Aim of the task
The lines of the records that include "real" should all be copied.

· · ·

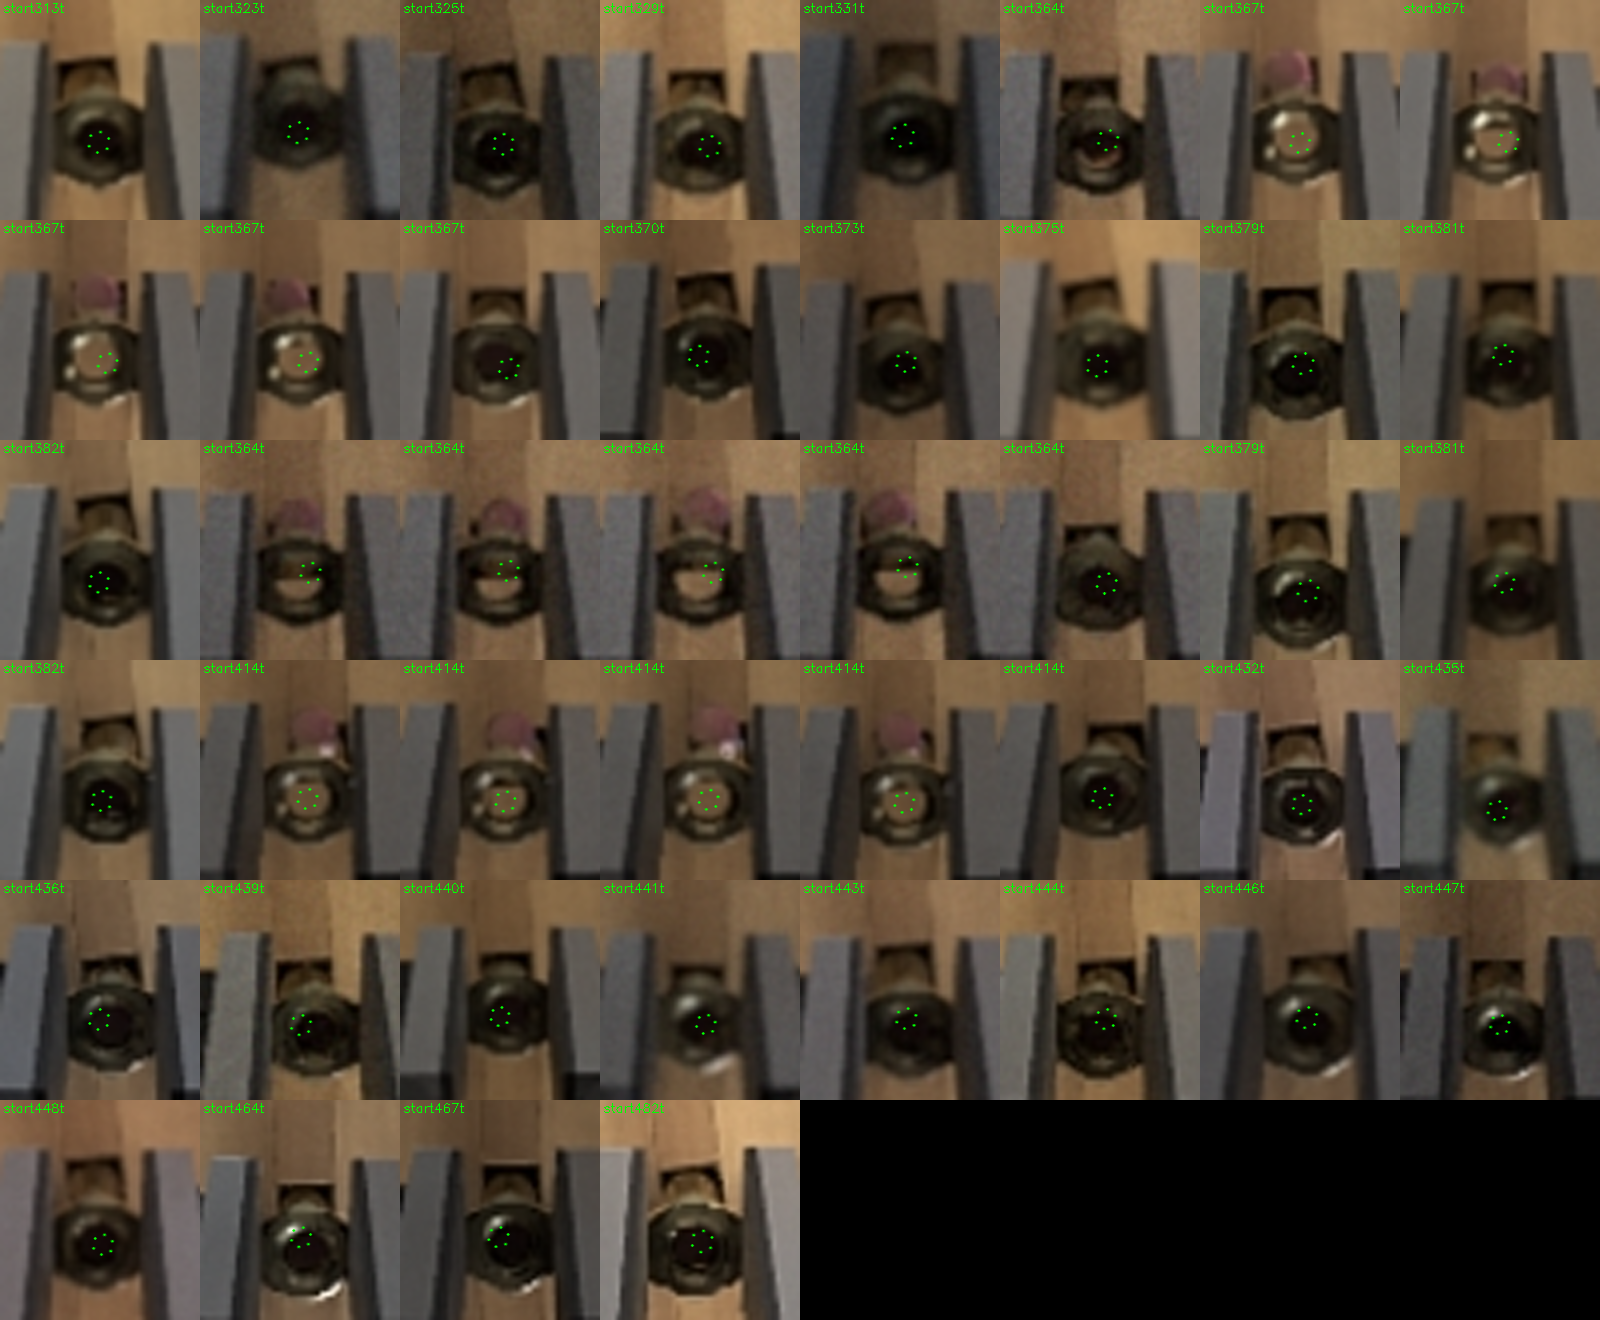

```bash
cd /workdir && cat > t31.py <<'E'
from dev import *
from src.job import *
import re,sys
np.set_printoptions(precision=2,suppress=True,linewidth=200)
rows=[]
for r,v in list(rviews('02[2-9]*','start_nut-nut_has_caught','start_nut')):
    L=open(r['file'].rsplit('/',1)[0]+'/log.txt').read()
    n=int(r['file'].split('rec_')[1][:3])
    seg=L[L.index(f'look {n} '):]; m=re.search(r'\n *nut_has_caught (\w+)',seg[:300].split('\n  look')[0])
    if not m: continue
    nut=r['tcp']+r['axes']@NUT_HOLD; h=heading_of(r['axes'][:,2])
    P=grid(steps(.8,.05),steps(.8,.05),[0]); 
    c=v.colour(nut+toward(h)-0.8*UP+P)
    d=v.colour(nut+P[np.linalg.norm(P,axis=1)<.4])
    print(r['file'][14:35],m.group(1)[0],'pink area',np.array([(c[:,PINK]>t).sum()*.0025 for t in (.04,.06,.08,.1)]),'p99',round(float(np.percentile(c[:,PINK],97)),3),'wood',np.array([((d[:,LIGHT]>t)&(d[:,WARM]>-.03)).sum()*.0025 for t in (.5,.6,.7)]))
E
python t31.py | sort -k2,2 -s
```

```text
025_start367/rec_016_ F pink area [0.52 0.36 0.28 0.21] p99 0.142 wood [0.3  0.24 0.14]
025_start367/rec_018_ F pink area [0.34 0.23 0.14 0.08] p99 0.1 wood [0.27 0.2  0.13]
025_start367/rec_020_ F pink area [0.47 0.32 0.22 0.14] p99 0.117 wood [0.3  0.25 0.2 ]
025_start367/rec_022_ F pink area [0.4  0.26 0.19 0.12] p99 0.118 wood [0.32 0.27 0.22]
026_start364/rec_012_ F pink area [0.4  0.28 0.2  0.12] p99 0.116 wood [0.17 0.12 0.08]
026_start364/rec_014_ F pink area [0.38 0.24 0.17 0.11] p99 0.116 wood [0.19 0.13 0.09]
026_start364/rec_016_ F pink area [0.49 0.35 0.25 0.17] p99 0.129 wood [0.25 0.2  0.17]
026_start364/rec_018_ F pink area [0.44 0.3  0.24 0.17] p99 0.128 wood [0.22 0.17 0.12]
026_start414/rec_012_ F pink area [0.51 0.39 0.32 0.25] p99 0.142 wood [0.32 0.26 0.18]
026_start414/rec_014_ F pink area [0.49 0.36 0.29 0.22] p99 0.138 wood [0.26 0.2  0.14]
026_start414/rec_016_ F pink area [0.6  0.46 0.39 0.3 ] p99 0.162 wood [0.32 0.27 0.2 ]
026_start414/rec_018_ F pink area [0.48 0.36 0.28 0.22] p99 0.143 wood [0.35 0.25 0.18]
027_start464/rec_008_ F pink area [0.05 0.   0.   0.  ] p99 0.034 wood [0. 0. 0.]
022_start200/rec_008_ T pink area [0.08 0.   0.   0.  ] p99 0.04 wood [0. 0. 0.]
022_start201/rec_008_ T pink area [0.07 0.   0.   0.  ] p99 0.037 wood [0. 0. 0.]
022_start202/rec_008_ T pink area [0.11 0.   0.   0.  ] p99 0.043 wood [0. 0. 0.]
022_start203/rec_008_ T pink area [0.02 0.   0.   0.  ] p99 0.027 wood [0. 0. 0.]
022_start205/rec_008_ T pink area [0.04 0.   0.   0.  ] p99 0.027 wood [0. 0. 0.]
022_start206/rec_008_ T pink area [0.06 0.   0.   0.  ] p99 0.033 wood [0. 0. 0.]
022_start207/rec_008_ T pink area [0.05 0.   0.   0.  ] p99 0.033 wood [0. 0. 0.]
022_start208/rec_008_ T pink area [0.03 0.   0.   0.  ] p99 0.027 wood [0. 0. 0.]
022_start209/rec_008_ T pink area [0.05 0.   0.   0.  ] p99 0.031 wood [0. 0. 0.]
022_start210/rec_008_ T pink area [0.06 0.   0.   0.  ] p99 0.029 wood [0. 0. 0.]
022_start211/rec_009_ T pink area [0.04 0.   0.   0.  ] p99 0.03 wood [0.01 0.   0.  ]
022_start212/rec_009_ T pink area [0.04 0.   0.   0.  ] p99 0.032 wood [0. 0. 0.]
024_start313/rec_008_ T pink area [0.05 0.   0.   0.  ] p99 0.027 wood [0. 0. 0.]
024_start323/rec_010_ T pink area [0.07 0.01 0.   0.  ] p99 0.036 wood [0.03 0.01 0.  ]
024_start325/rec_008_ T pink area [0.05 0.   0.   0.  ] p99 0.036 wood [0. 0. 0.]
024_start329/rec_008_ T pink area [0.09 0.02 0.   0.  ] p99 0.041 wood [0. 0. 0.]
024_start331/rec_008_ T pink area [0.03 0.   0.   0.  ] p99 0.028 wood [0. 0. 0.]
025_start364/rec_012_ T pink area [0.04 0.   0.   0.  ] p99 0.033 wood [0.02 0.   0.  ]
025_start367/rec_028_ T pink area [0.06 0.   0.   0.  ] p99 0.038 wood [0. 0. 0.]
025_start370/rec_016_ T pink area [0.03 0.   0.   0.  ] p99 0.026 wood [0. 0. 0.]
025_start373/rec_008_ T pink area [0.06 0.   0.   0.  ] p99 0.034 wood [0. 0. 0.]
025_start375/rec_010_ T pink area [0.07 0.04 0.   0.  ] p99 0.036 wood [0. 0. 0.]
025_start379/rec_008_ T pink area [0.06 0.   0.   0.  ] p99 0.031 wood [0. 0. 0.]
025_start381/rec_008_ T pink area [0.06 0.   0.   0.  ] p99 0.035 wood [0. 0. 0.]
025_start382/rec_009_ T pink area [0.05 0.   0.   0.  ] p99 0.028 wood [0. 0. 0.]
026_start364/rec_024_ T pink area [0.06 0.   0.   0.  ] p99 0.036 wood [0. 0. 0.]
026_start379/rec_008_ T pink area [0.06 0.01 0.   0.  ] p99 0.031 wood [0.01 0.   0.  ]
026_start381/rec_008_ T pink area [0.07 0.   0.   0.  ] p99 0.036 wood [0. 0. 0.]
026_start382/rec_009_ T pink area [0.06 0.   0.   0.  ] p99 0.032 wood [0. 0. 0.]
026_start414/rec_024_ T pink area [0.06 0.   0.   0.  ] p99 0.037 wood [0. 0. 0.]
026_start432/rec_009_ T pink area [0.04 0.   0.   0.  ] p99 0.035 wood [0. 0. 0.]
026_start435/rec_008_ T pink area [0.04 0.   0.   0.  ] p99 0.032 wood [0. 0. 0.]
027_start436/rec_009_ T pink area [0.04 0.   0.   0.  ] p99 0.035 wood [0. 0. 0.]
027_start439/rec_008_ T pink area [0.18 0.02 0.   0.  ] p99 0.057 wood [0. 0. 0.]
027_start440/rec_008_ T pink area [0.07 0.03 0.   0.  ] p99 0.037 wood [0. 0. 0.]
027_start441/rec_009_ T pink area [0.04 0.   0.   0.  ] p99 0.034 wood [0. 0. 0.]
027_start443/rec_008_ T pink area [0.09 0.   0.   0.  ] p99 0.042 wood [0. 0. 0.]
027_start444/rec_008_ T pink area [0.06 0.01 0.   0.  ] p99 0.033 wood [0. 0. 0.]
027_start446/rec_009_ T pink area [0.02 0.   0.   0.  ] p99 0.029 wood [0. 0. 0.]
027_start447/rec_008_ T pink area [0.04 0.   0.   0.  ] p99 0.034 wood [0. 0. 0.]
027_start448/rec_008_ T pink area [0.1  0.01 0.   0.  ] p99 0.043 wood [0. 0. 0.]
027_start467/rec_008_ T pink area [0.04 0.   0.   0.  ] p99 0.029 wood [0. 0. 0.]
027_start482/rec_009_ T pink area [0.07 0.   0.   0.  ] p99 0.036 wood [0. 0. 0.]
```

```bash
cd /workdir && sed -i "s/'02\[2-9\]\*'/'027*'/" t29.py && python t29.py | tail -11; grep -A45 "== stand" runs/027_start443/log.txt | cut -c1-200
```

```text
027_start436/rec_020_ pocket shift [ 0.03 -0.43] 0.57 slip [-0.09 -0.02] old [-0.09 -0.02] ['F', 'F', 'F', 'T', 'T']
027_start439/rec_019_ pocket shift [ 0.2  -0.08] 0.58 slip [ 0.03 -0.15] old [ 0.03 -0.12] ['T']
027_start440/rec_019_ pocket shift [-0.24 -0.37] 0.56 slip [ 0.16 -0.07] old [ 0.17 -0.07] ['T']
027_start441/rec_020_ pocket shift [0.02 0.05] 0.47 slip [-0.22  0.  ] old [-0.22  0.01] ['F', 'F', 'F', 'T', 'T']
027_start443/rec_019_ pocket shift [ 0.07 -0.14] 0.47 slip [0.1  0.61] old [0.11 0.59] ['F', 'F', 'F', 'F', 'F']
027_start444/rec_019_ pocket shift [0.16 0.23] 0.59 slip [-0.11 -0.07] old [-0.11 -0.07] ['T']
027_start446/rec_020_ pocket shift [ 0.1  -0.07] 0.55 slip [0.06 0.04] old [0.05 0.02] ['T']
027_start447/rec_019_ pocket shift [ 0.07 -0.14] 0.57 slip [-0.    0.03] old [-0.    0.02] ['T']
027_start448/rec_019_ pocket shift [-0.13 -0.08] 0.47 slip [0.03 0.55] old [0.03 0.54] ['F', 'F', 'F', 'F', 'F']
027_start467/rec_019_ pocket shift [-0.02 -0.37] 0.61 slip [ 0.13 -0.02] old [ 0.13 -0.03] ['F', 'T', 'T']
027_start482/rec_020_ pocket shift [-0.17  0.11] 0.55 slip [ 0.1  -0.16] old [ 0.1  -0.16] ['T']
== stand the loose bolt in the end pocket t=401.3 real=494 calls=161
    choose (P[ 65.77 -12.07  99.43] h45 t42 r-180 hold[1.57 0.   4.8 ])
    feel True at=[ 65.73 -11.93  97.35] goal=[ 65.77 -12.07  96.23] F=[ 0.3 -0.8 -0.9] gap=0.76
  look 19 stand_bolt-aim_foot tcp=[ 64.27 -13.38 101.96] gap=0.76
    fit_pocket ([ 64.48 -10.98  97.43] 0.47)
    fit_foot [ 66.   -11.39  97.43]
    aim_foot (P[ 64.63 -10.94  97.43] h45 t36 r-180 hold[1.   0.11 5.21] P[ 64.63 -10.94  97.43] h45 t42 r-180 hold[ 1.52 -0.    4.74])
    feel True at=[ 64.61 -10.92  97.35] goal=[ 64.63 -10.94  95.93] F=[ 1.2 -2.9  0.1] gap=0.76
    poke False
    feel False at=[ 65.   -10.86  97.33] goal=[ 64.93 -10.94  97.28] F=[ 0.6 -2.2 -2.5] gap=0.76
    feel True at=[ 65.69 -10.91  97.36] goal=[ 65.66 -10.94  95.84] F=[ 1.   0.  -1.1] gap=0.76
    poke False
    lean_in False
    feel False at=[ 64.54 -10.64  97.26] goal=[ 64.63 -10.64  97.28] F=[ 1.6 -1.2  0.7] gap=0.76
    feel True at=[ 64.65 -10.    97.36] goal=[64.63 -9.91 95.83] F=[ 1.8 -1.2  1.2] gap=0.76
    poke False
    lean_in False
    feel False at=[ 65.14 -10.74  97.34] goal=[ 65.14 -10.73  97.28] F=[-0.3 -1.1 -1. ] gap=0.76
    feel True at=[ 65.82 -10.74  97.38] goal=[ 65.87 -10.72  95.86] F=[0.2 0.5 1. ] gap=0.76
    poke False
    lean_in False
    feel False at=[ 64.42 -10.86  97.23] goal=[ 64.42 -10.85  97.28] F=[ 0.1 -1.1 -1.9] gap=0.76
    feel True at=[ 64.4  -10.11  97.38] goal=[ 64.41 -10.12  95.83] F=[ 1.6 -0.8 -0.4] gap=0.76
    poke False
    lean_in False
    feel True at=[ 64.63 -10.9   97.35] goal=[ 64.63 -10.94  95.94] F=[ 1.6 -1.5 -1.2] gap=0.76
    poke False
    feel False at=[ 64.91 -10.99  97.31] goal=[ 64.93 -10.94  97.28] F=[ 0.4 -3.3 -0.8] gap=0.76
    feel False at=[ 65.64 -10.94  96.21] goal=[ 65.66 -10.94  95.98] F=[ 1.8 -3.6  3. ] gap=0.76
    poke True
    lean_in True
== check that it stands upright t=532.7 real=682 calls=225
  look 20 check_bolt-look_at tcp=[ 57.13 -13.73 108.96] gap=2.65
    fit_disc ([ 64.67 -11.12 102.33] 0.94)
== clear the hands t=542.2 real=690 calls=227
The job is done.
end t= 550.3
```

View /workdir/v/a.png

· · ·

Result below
== stand the loose bolt in the end pocket t=401.3 real=494 calls=161
== check that it stands upright t=532.7 real=682 calls=225
== clear the hands t=542.2 real=690 calls=227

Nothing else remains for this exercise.